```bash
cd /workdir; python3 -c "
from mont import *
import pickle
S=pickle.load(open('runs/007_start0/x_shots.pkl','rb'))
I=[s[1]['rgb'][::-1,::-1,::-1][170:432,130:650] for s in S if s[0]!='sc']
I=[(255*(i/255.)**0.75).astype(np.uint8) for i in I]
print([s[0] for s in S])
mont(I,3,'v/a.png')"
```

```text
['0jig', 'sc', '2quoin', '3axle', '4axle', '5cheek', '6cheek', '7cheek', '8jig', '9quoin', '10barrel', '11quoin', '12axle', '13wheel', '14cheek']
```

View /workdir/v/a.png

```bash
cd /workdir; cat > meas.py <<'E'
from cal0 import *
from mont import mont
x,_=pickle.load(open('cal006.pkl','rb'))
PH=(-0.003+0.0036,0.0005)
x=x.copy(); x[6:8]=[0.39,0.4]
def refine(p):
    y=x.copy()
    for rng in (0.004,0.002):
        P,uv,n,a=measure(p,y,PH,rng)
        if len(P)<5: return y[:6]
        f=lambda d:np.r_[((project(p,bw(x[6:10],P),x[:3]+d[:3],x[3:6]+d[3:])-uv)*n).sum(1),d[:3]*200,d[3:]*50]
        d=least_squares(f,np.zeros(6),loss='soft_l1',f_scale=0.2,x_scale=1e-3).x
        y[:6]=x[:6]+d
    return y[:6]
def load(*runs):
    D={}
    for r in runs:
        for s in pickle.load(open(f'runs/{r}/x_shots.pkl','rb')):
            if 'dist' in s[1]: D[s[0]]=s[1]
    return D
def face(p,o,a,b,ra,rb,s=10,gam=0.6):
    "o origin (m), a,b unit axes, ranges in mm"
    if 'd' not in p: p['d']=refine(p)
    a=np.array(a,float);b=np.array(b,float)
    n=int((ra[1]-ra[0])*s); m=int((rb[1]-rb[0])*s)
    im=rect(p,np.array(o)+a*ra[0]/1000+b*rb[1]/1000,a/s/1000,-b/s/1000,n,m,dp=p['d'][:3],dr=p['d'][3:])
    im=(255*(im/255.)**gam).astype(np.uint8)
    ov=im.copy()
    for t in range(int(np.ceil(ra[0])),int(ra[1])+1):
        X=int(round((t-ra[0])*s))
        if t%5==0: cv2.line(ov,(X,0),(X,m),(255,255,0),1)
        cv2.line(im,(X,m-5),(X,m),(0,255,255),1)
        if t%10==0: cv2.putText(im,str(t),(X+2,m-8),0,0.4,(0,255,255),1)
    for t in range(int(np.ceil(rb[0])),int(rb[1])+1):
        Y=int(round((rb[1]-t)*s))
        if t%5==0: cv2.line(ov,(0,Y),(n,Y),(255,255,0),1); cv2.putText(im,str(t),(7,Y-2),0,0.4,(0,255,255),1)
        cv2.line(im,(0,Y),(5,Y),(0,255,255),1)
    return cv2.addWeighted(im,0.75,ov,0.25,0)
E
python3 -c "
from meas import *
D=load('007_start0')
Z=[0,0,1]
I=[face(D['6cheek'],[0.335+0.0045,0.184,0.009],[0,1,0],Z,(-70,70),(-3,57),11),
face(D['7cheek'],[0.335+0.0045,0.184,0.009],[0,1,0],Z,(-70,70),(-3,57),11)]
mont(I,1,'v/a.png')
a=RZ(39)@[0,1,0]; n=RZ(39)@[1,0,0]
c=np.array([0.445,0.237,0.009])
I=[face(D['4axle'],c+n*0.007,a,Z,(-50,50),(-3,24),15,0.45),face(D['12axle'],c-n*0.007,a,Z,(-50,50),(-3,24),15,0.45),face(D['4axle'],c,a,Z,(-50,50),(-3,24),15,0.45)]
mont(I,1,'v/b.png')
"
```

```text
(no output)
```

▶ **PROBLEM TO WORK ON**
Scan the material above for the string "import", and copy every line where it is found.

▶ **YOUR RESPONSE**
from mont import *
import pickle
from cal0 import *
from mont import mont
from meas import *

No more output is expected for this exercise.